The highest-spending places, Nordic countries like Iceland, Sweden, and Norway, put nearly 2% of their public spending toward early childhood services.

Spending in the US translates to $3,600 per child per year, versus the international average of $5,200. With families shouldering most of the burden, child care in America is a major expense for households that need it, costing anywhere from $5,400 to $24,000 annually, depending on the state.

The Biden administration’s bid for early childhood investment

Decades of studies on federal and state-level pre-K programs in the US have yielded mixed results about their effects over the span of a child’s life. But most have found that high-quality pre-K programs correlate with later academic success, and make it more likely that a child will graduate from high school. The benefits are especially pronounced for low-income children (pdf) who otherwise wouldn’t attend preschool.

States and cities have created programs to offer child care and pre-K for mostly low-income families. Now, the Biden administration is trying to make investments on a national scale that haven’t been seen in the US before. But the results have been mixed at best.
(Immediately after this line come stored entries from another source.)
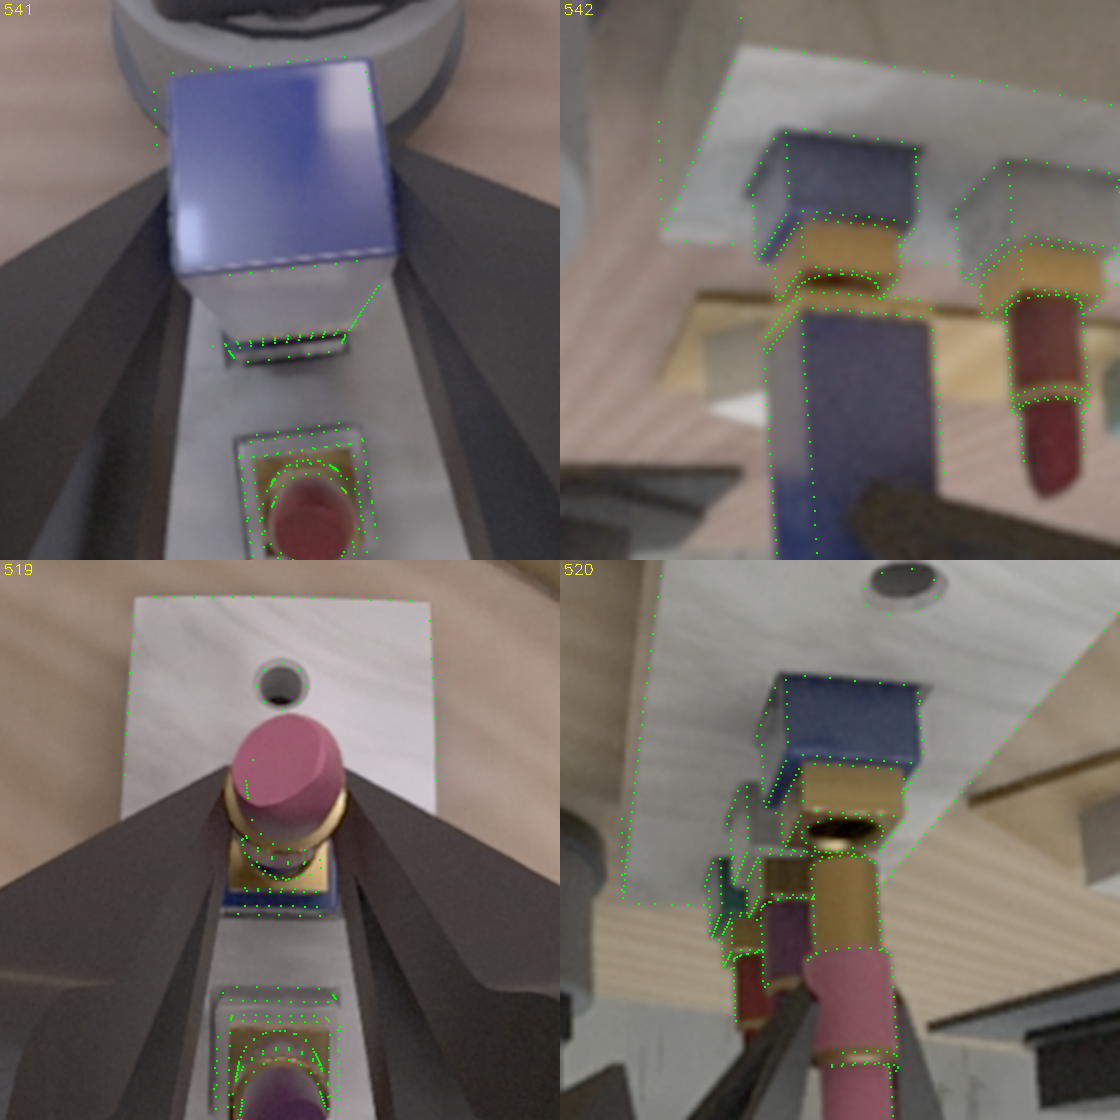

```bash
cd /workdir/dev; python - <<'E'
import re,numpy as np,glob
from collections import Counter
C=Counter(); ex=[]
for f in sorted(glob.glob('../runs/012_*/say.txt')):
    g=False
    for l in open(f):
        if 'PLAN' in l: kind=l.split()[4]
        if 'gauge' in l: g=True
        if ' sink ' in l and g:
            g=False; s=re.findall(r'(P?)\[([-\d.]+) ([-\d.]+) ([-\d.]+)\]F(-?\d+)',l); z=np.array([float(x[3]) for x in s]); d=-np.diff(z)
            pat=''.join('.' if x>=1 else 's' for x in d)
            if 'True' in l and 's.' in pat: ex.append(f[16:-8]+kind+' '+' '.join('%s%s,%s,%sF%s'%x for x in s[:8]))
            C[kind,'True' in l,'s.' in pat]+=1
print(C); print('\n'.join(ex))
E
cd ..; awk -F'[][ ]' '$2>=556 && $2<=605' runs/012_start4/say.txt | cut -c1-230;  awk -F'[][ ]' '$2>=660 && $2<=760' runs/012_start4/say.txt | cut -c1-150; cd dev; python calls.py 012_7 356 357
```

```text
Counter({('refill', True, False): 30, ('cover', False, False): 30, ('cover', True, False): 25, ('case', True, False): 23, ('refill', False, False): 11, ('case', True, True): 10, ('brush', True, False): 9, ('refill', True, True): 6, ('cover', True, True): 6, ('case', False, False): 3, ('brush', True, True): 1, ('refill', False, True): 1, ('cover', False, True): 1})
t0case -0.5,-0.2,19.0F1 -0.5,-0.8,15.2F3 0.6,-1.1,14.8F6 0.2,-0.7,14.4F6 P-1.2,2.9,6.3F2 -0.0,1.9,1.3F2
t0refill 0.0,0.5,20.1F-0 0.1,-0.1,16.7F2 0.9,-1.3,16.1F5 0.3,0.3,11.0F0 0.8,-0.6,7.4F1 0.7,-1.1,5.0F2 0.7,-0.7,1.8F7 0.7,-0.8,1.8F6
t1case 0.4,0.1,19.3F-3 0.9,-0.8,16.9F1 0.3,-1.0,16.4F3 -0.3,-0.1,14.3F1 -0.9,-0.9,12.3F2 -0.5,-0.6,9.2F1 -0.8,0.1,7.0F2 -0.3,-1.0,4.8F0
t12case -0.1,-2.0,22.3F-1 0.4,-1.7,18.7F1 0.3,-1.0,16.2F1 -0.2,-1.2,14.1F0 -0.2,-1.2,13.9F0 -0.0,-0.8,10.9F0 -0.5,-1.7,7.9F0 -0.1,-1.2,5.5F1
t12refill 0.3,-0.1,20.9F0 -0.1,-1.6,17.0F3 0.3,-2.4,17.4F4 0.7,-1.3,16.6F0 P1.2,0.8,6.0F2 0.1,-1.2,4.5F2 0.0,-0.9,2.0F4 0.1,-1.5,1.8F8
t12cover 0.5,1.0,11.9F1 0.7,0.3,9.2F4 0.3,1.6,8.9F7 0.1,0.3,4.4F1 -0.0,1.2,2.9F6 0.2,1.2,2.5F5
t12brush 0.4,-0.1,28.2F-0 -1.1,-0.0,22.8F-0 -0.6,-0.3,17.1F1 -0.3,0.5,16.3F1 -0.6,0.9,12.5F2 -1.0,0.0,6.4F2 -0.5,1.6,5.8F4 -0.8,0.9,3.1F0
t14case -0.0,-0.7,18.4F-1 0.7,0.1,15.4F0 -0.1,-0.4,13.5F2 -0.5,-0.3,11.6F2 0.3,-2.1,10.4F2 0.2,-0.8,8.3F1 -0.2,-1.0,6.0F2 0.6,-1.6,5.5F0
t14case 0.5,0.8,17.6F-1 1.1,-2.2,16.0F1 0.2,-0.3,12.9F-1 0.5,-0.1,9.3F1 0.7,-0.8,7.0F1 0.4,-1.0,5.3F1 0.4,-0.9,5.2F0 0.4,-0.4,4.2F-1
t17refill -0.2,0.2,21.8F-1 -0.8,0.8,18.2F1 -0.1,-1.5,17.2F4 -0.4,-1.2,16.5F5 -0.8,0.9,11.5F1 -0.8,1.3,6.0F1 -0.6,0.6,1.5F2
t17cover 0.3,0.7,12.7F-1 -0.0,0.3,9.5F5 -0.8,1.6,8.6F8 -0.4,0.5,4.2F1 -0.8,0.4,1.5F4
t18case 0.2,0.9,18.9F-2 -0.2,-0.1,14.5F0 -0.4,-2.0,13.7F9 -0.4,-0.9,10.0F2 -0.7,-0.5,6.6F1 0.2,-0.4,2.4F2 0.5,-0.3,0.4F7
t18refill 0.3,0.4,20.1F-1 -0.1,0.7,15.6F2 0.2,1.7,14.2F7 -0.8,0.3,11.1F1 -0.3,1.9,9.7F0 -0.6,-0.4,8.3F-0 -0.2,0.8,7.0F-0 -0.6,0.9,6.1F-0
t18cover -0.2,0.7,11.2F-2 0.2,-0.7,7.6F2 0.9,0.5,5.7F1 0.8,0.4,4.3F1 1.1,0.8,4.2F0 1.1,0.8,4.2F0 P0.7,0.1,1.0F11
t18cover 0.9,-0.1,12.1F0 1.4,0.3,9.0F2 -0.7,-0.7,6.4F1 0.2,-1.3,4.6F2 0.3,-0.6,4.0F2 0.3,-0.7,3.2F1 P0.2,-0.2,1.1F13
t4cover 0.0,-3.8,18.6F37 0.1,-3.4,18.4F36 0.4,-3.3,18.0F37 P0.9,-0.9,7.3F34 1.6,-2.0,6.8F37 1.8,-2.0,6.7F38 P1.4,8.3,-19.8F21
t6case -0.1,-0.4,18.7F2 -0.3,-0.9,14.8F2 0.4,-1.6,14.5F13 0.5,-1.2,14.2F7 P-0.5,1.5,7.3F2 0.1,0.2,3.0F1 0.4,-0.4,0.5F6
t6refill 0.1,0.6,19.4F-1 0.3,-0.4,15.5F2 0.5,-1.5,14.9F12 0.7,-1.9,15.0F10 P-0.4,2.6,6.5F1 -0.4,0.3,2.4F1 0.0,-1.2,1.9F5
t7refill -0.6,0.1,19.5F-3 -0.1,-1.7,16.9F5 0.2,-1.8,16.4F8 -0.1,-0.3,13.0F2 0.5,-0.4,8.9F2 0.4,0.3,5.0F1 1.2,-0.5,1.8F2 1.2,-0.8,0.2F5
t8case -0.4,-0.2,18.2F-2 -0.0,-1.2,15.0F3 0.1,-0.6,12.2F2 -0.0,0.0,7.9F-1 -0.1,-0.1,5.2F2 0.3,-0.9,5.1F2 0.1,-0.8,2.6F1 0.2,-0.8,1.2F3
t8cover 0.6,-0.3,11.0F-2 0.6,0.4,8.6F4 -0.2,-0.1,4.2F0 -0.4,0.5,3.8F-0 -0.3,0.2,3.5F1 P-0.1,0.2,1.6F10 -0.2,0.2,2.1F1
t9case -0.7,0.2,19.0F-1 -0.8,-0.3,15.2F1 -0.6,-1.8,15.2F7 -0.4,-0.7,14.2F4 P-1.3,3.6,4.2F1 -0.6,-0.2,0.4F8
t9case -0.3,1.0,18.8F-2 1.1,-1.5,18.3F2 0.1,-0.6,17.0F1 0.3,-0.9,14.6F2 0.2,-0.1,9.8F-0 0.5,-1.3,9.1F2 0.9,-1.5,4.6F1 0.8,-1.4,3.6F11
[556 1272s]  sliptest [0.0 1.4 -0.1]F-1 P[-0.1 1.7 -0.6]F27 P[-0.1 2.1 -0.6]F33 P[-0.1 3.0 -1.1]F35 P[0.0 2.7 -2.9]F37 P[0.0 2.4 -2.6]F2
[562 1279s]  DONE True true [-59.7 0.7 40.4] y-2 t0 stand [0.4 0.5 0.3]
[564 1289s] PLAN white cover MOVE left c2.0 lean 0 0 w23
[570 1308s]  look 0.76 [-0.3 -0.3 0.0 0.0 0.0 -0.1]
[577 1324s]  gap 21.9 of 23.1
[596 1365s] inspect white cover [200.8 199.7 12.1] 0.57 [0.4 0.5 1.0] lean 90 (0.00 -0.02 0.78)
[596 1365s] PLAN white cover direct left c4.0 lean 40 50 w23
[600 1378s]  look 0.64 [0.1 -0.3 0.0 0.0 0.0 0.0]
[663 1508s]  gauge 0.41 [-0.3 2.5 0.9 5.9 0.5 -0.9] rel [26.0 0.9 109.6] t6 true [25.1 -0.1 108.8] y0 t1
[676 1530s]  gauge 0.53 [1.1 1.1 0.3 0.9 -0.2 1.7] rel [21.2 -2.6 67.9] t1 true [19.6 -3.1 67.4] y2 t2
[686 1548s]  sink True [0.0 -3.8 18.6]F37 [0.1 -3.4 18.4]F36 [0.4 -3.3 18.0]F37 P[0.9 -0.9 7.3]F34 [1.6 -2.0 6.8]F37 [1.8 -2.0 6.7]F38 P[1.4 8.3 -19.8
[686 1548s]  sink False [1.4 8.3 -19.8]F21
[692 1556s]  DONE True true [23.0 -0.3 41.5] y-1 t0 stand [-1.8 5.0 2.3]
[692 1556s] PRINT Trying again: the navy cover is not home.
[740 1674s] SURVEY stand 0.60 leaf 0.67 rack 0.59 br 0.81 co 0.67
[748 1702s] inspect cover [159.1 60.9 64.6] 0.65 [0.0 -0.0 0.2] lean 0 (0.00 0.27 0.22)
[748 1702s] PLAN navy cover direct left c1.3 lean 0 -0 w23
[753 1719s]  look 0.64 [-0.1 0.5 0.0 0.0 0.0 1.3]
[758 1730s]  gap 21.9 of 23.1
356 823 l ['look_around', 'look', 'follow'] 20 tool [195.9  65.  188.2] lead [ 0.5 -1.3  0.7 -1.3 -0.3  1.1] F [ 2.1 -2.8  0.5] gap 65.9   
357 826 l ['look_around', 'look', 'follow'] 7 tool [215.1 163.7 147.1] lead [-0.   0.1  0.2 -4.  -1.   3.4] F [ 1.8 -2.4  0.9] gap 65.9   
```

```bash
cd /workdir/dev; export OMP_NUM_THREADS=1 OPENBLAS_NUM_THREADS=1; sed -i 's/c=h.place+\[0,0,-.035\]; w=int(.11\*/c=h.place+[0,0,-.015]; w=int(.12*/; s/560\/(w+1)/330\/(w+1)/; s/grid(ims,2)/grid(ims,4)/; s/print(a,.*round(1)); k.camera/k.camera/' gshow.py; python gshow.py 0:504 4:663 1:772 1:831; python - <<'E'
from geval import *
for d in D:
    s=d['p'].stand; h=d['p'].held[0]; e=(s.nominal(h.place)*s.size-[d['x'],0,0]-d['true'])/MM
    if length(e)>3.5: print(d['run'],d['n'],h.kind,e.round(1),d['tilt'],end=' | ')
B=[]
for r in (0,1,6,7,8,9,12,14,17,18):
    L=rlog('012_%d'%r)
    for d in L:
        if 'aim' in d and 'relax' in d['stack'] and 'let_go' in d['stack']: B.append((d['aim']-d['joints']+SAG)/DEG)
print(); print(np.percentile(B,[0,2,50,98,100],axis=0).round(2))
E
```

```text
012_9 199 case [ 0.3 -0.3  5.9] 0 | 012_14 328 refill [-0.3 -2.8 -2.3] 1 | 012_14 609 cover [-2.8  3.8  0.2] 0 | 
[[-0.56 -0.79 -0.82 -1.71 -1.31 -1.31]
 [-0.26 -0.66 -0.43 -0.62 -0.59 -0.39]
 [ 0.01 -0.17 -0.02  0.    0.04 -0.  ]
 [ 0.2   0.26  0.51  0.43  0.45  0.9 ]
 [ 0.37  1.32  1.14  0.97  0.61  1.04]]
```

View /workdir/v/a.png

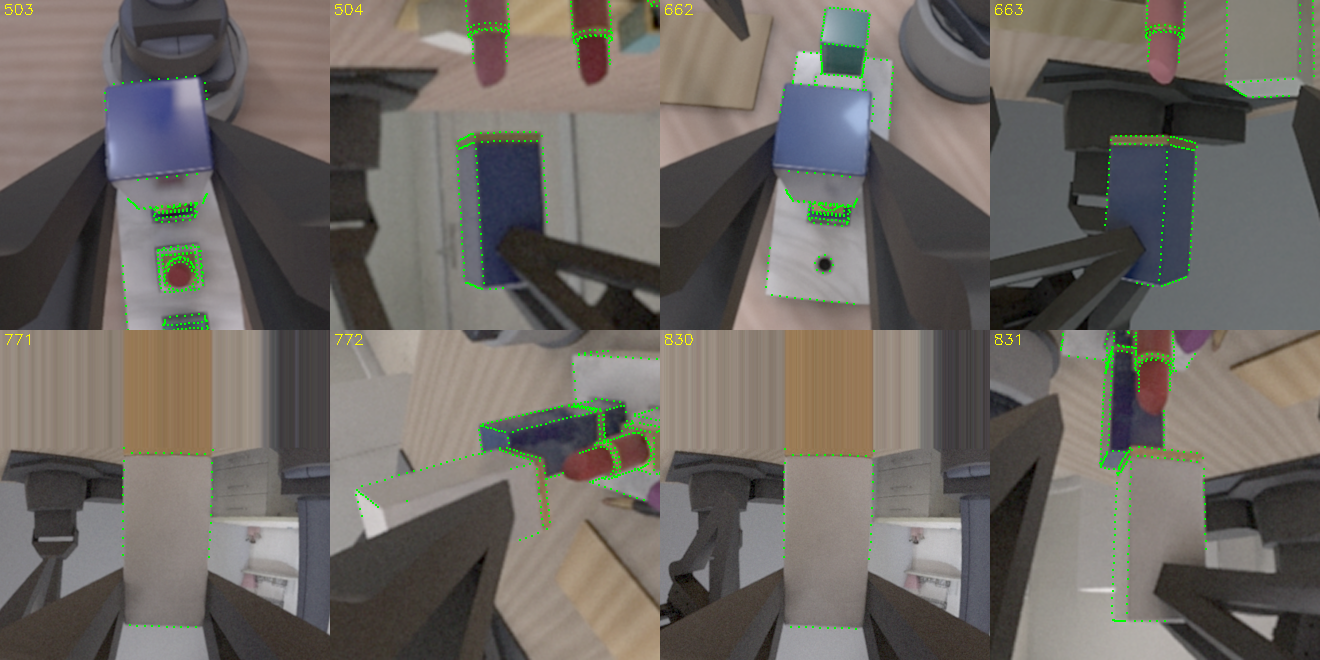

The American Rescue Plan of 2021 included $39 billion in emergency funding for child care support for essential workers. It also expanded the Child Tax Credit, providing six months of cash payments, no strings attached, to qualifying families with children. The Build Back Better plan, Biden’s signature social infrastructure and climate bill, included some $400  billion in new spending to provide universal pre-K for three and four-year-olds, as well as funding to make child care more affordable so that working families spend no more than 7% of their income on child care. But the bill failed in the Senate in December, and there is no expected date to vote on a new version of the bill. Meanwhile, the emergency child care funding and Child Tax Credit payments were both temporary measures that have now run out.